If you are like us, every time you open LinkedIn there is a post about ESG near the top of your screen. For the uninitiated, ESG goes beyond reporting simple sustainability efforts and examines environmental, social, and governance initiatives by a business. More and more, companies are investing heavily in these focus areas.
Is your company getting the credit it deserves for its ESG investment? With the amount of resources being directed at ESG as of late, ROI is a critical question. Amazingly, many companies do not have a clear answer to this important question.
For decades, annual reports evolved to create an ease of comparability between companies – a primary function of financial reporting. Today there is no playbook for reporting ESG performance, and for companies that want to gain first-mover advantage, this presents a great opportunity to shape the ESG reporting landscape and be a leader in this growing space.
In Europe, companies have begun issuing ESG reports, calling them “non-financial reports,” along with their annual financial statements. This supplementary data aims to quantify the inputs and results of a company’s ESG efforts, and help decision makers understand how these decisions are shaping both financial performance as well as how the stakeholders are impacted. Our Public Relations Global Network investor relations partner in Germany, cometis AG, co-sponsored a review of European practices in ESG reporting. Not surprisingly, many companies scored low in the analysis.
The best reports highlight:
- Company vision and values
- Qualitative goals and objective data
- Clear and transparent goals and metrics
- Dilemmas and controversies facing the company
- Quantitative metrics, such as:
- How employees are classified (full time, part time, contract work)
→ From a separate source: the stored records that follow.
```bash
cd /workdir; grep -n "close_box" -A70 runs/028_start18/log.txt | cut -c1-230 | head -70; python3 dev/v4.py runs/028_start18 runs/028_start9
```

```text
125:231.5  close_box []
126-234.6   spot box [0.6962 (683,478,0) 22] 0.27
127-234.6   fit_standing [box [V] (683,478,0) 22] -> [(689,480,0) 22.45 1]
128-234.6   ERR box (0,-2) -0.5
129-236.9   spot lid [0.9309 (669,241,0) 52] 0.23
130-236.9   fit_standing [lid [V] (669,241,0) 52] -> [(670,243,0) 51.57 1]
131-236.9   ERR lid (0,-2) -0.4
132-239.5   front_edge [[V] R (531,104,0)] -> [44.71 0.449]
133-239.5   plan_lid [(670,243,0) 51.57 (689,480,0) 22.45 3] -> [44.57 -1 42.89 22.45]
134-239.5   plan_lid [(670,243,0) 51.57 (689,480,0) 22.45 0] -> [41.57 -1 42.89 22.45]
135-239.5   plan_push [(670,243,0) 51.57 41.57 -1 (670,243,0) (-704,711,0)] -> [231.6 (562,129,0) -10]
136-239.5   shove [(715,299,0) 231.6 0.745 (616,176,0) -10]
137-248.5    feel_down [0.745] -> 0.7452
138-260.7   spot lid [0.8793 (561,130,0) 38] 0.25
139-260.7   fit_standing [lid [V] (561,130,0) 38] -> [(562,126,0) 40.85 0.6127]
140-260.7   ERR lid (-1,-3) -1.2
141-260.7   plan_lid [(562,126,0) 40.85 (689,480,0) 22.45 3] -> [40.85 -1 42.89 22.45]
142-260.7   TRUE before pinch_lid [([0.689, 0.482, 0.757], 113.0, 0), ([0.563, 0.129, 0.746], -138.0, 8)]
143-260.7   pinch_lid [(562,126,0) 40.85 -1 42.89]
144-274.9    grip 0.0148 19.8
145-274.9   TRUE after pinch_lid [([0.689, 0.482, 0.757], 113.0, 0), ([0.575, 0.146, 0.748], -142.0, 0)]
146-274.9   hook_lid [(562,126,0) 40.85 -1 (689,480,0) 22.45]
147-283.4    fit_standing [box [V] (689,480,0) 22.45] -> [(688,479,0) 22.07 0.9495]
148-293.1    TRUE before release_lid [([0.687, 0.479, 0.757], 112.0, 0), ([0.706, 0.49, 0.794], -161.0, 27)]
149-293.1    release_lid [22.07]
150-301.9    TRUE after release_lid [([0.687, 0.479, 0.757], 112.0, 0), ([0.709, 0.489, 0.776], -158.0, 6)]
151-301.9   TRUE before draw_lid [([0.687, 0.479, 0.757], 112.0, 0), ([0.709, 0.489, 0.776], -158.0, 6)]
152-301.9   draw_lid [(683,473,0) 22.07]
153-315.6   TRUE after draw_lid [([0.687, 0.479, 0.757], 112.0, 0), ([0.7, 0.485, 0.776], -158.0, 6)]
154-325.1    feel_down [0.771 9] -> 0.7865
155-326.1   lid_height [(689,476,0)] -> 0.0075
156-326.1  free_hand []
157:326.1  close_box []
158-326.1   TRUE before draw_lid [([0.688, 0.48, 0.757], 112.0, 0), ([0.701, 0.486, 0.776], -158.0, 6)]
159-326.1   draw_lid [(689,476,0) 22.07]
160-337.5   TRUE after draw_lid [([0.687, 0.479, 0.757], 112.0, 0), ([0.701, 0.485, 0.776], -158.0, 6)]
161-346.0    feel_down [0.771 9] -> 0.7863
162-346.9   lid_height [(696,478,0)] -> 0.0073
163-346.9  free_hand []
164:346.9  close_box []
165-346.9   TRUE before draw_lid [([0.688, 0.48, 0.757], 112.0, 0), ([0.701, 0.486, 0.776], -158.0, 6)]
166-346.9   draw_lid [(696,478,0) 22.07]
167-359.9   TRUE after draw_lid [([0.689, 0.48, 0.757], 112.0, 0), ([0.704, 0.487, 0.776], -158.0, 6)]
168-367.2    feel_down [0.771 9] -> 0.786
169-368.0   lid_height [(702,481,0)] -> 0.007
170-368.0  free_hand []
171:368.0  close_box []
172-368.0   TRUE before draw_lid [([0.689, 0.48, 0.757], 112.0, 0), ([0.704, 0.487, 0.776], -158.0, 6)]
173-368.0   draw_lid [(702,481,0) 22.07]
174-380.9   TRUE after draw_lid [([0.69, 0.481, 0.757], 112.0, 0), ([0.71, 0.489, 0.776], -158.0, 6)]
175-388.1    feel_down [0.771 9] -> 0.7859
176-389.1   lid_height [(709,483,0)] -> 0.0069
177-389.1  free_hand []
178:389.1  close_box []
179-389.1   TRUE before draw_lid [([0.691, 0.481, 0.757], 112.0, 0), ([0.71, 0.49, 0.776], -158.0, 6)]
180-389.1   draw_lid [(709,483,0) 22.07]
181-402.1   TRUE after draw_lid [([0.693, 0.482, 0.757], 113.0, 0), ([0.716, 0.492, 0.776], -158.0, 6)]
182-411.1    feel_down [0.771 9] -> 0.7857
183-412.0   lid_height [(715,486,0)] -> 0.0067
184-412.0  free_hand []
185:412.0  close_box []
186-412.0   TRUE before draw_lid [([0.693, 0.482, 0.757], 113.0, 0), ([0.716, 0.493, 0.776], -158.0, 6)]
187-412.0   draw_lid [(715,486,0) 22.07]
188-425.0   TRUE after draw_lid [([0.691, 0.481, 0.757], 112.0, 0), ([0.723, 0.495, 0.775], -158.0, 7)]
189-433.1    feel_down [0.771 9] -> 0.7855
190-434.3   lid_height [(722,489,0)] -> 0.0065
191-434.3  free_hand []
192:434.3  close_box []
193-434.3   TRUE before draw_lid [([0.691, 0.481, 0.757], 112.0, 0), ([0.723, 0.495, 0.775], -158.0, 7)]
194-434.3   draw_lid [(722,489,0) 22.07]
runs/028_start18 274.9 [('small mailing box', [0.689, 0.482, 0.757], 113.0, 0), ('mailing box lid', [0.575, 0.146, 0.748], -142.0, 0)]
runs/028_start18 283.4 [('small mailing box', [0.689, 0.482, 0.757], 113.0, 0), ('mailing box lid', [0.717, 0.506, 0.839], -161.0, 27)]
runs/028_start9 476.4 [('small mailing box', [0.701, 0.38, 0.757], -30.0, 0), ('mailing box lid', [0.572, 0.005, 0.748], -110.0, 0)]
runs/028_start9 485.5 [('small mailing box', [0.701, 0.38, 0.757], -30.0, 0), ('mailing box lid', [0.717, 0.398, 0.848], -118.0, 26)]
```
- Hours and money spent on training
- Percentage of staff and management by gender and diversity
- Number of disabled people who work there
- CO2 output comparing year-over-year
- How much water is consumed
- Qualify and quantify wastewater produced
- Quantify the use of recycled materials
Lack of clarity combined with high emphasis on organizational stakeholder well-being has led to confusion around ESG reporting. If you are in the majority – those who have not developed a framework around reporting on ESG results – don’t feel bad. This is actually a great time to start forming reporting standards that will give company leadership, investors, employees, and outside stakeholders visibility on your ESG efforts, and most importantly – results.